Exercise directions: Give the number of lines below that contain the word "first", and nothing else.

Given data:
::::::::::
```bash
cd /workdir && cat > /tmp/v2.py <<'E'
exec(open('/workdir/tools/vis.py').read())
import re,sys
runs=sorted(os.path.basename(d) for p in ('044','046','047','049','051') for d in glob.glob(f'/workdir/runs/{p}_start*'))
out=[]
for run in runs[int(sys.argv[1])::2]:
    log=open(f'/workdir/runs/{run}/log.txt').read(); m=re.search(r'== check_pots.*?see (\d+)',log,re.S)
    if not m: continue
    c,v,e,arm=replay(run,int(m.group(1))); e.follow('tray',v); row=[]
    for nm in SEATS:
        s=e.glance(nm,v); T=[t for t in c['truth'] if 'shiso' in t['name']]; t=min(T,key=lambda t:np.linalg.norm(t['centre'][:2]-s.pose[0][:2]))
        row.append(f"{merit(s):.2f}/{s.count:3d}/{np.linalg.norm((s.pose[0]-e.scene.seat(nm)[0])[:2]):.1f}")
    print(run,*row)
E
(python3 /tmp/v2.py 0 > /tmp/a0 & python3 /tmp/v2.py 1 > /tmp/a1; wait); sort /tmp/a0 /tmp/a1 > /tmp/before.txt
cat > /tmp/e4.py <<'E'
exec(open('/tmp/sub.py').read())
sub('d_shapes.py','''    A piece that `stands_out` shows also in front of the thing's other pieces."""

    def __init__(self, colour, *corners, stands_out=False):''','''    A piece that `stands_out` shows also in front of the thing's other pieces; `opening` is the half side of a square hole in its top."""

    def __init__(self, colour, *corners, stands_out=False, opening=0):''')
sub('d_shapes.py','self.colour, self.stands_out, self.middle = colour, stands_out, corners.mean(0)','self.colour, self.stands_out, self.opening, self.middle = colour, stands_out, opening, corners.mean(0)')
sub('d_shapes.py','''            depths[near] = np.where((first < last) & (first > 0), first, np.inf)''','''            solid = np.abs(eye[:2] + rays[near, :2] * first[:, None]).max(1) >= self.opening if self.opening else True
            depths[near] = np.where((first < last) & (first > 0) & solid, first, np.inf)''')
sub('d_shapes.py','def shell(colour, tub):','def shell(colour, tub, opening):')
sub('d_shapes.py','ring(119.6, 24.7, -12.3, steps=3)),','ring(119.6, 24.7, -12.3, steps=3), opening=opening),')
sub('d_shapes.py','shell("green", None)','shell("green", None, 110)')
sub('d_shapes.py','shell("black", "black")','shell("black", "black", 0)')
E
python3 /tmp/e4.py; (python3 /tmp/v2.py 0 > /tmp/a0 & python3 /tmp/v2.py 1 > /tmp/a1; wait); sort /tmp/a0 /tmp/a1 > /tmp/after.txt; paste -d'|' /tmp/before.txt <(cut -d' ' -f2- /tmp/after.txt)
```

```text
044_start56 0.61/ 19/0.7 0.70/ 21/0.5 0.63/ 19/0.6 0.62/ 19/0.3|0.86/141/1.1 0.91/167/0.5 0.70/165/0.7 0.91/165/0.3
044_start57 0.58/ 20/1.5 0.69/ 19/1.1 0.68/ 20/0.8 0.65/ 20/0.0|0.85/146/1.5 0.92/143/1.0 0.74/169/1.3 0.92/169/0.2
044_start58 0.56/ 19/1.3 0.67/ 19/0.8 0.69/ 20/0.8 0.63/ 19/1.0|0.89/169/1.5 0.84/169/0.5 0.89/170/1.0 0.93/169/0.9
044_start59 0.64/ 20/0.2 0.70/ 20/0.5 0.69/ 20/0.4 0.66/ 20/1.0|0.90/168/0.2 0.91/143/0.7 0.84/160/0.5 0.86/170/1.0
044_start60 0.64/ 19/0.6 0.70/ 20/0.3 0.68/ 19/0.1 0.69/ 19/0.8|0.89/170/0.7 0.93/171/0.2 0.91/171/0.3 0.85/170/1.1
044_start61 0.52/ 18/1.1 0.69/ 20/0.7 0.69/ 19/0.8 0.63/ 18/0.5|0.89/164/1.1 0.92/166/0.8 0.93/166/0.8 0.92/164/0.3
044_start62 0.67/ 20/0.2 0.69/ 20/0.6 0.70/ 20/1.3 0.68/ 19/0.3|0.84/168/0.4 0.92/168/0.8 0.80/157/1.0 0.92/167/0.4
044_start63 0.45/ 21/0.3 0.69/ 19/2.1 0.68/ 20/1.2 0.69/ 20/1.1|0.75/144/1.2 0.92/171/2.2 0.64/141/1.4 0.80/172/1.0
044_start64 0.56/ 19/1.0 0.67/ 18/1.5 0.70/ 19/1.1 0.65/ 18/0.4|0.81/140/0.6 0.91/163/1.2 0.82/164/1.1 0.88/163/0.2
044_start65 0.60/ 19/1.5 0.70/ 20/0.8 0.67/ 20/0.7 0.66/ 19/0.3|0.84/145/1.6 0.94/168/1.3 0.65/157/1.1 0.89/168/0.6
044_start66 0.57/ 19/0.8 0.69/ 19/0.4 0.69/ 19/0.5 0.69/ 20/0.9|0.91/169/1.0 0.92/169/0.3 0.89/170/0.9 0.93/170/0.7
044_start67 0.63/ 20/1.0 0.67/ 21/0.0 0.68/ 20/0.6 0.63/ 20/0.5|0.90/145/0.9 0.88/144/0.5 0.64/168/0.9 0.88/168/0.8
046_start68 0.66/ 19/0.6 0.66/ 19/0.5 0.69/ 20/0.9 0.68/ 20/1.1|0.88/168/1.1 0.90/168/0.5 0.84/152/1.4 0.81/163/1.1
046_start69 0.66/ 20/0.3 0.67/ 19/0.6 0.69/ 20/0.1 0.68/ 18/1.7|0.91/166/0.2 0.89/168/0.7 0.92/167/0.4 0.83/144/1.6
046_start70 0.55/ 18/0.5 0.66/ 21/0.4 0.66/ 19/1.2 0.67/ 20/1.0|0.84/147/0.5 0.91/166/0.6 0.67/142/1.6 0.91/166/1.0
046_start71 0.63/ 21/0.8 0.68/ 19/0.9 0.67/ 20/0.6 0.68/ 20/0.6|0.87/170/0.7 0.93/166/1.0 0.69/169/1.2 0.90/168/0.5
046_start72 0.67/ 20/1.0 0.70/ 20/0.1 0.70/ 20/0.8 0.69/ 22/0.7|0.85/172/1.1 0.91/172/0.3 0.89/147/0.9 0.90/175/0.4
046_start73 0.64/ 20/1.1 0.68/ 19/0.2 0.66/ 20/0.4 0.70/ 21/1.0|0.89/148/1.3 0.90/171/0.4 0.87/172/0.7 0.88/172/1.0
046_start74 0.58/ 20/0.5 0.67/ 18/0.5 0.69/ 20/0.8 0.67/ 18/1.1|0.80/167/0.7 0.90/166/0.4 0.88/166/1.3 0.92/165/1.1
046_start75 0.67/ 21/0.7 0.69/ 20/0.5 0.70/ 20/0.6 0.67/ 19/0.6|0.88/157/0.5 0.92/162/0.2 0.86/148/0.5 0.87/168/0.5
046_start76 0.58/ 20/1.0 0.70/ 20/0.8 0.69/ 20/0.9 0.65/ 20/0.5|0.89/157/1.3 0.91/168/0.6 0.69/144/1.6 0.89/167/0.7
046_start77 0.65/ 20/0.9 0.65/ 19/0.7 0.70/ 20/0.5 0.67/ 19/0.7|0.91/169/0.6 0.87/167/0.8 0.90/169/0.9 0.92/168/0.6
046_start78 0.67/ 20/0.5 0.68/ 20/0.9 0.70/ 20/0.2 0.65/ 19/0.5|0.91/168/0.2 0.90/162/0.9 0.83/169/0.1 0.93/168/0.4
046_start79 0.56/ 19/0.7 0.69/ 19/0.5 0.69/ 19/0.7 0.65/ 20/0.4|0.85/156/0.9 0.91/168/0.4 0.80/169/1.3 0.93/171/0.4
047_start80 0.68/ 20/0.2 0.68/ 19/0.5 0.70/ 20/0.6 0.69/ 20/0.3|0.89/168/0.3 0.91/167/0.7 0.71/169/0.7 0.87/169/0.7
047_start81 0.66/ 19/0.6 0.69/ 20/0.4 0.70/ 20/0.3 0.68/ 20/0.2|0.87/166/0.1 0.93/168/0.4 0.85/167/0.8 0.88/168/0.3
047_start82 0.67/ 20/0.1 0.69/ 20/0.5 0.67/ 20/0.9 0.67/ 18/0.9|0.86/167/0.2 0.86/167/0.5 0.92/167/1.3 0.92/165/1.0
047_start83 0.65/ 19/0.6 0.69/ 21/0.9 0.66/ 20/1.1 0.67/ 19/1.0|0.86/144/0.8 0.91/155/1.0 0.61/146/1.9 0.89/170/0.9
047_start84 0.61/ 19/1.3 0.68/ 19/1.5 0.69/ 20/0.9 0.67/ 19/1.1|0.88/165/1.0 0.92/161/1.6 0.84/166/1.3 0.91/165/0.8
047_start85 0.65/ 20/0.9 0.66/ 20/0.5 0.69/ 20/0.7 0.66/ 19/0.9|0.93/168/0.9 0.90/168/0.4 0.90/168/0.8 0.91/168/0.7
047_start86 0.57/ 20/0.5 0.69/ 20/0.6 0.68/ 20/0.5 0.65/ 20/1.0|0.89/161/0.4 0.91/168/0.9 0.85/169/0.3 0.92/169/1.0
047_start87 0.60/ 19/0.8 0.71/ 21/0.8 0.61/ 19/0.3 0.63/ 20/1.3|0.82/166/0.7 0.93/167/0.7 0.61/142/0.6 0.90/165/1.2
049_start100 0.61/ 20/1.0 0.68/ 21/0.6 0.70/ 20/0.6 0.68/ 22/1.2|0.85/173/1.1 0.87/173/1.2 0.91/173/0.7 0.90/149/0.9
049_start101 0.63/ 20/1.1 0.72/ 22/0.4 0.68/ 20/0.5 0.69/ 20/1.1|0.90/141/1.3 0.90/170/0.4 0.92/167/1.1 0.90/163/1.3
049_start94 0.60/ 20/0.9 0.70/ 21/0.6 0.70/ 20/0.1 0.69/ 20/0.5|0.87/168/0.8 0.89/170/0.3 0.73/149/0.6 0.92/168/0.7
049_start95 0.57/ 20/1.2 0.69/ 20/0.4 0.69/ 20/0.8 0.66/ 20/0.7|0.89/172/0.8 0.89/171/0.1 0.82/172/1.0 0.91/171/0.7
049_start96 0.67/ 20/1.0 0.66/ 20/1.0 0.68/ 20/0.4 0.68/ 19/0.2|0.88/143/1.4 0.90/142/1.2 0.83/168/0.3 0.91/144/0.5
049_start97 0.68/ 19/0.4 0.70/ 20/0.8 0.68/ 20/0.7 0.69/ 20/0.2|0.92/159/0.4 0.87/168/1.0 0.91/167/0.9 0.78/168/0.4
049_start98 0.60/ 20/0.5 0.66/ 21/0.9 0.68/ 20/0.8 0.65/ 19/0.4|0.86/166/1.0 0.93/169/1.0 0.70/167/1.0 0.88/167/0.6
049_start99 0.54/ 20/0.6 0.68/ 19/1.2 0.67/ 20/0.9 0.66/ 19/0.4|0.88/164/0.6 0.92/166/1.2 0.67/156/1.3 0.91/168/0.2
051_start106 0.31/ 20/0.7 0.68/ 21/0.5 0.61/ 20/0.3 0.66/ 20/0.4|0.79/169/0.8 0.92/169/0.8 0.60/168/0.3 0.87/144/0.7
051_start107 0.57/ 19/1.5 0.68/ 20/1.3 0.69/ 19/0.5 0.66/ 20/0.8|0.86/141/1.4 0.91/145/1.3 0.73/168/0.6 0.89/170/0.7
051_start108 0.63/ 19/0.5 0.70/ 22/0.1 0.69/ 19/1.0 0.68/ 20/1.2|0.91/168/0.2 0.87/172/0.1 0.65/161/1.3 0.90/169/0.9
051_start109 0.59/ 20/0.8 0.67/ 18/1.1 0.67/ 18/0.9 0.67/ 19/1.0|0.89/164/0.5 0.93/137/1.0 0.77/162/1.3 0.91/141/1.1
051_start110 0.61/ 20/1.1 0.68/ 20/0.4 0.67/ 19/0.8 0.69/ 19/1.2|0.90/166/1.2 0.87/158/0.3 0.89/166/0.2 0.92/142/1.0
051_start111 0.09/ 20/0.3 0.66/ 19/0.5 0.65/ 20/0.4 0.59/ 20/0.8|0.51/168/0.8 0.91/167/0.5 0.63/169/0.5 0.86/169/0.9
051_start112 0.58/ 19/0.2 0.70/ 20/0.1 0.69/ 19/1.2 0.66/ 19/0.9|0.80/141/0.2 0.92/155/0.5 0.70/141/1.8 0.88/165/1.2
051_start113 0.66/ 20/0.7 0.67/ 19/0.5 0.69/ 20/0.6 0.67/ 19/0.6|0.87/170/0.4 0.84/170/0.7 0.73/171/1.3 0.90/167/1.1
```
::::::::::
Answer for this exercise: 2